To be sure, many defense analysts noted that Gadhafi's military was undisciplined, and critics like former U.S. Defense Secretary Robert Gates questioned the war-making ability of NATO, which was created to face down a far mightier foe — the Soviet bloc.

Europeans have commanded NATO missions in Kosovo and its anti-piracy patrols off Somalia, but Libya marked the first time they had taken the lead in an actual shooting war. France and Britain — plus the U.S. — conducted the vast majority of the missions.

Still, only eight of NATO's 28 members, including the U.S. and Canada, took part in combat sorties. Others expressed concern about the implications of the campaign on NATO's main mission — the war in Afghanistan — where a resurgent Taliban have launched a series of high-profile attacks, undermining alliance claims that it was winning the war.

Even in Libya, the Americans did much of the heavy lifting. American refueling aircraft kept NATO planes in the air, and armed drones monitored and struck targets around the clock — stripping Gadhafi's forces of any respite or freedom of movement they might have enjoyed.

Despite all the problems, the Europeans persevered and plugged away week after week and gradually whittled down Gadhafi's forces, creating the conditions in which the rebels seized Tripoli and eventually got Gadhafi.

"The Europeans were vindicated in their efforts to protect the civilian population from massacres by Gadhafi's troops, and in their insistence to keep the air operation going on when a stalemate had set in on the battlefields," said Barak Seener, a Middle East expert at the Royal United Services Institute, a British military think tank.

It took seven months, but Gadhafi fell — with Europe in the lead.

France, which hosted an international conference in March that paved the way for NATO's campaign under U.N. backing, fired both the first shot and possibly one of the last: a Mirage strike that immobilized Gadhafi's convoy Thursday as it sought to flee his hometown of Sirte.

France was relentless and merciless, and some critics said it exceeded the U.N. Security Council mandate to protect civilians with support from the air alone. Sarkozy insisted no French special forces were sent into Libya — but one official confirmed to The Associated Press that dozens of French intelligence agents had been deployed from two separate services, including the DGSE spy agency.

The British think tank RUSI has estimated that France and Britain each had 10 to 40 special force soldiers in Libya to help liaise with the rebels and guide the airstrikes.
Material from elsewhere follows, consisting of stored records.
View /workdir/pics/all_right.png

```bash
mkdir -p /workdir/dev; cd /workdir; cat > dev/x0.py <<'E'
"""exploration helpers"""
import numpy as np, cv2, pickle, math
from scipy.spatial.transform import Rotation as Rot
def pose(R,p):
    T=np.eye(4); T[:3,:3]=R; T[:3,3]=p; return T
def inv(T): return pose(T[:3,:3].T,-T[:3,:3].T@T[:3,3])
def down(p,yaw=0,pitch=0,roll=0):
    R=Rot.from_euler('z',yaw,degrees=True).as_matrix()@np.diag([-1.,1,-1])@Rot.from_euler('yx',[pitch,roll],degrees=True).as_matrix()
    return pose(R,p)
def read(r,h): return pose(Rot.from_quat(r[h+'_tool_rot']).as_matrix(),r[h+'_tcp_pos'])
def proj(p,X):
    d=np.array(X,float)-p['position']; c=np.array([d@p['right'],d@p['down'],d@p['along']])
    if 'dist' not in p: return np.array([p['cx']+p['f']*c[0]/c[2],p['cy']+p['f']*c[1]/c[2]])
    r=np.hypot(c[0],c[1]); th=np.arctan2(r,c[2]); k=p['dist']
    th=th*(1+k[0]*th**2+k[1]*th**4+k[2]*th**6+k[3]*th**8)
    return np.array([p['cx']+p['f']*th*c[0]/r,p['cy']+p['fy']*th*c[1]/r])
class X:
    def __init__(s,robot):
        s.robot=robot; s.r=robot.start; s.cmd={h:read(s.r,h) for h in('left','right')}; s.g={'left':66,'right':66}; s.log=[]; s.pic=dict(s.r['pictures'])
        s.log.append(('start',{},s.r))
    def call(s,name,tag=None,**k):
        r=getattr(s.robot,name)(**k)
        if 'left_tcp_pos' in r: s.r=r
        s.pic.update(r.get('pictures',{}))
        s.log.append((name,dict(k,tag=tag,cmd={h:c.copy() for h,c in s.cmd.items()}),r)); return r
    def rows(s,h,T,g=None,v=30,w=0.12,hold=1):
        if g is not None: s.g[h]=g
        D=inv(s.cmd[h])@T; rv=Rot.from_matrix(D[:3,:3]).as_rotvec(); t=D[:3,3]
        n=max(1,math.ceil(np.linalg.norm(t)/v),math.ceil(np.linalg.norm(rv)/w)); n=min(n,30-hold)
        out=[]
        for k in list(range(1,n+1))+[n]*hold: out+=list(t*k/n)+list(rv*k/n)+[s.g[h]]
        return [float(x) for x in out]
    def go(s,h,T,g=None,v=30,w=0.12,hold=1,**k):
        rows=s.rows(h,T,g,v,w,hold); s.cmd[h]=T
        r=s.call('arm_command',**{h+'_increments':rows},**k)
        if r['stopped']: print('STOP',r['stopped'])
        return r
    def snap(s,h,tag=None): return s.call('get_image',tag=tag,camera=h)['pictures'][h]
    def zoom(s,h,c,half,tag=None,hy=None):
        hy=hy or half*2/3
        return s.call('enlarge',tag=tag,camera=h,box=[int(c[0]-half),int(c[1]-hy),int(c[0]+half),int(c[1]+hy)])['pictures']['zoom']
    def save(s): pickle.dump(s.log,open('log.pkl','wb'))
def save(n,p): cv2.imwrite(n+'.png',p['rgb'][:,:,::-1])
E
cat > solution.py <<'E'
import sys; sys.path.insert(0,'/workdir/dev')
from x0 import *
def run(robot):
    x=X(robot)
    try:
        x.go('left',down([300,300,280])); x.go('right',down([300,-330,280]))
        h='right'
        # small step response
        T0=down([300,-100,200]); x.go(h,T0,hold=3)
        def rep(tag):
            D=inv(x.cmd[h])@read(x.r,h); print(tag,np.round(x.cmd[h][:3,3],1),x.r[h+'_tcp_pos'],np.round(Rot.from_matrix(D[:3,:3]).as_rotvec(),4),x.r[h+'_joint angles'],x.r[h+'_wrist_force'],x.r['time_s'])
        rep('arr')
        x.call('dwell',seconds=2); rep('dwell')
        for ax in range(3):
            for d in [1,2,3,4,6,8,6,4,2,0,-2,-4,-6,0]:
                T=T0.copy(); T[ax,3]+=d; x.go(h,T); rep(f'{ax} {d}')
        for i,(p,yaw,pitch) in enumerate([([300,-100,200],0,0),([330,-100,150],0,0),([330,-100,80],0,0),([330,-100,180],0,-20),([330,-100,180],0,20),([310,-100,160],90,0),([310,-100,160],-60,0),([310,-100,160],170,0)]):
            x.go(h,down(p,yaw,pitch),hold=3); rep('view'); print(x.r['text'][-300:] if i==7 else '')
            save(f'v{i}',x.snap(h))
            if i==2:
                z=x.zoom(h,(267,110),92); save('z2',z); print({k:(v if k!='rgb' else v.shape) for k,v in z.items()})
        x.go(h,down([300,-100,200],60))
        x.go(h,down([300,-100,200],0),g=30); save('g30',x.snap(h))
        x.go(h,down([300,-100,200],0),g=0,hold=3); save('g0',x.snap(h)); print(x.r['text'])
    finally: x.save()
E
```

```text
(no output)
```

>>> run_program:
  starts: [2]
Italy sent about 10 elite troops and Bulgaria about 12, in addition to scores of others from Egypt, Qatar and Jordan, RUSI said.

During the Libya bombing campaign, French planes airdropped guns, rocket-propelled grenades and munitions to rebel fighters in Libya's western Nafusa mountains — the staging area for an eventual rebel advance into the capital of Tripoli in August. Critics said the airdrop violated terms of the U.N. resolution that imposed an arms embargo on Libya, while the French argued it was within the U.N. mandate to help protect civilians from attacks by Gadhafi loyalists.

Britain ushered in a new phase to the campaign by deploying attack helicopters in early June, when British Apaches hit targets near the eastern Libyan oil town of Brega. French helicopters soon joined in.

Chalmers said it's still too early to determine what the long-term implications of the European involvement will be, especially because the Libya war was unusual in that it was so close to Europe.

"There will probably be few conflicts in which the European powers are keener to intervene militarily than the United States — except perhaps in the immediate European neighborhood or possibly in parts of Africa," he said.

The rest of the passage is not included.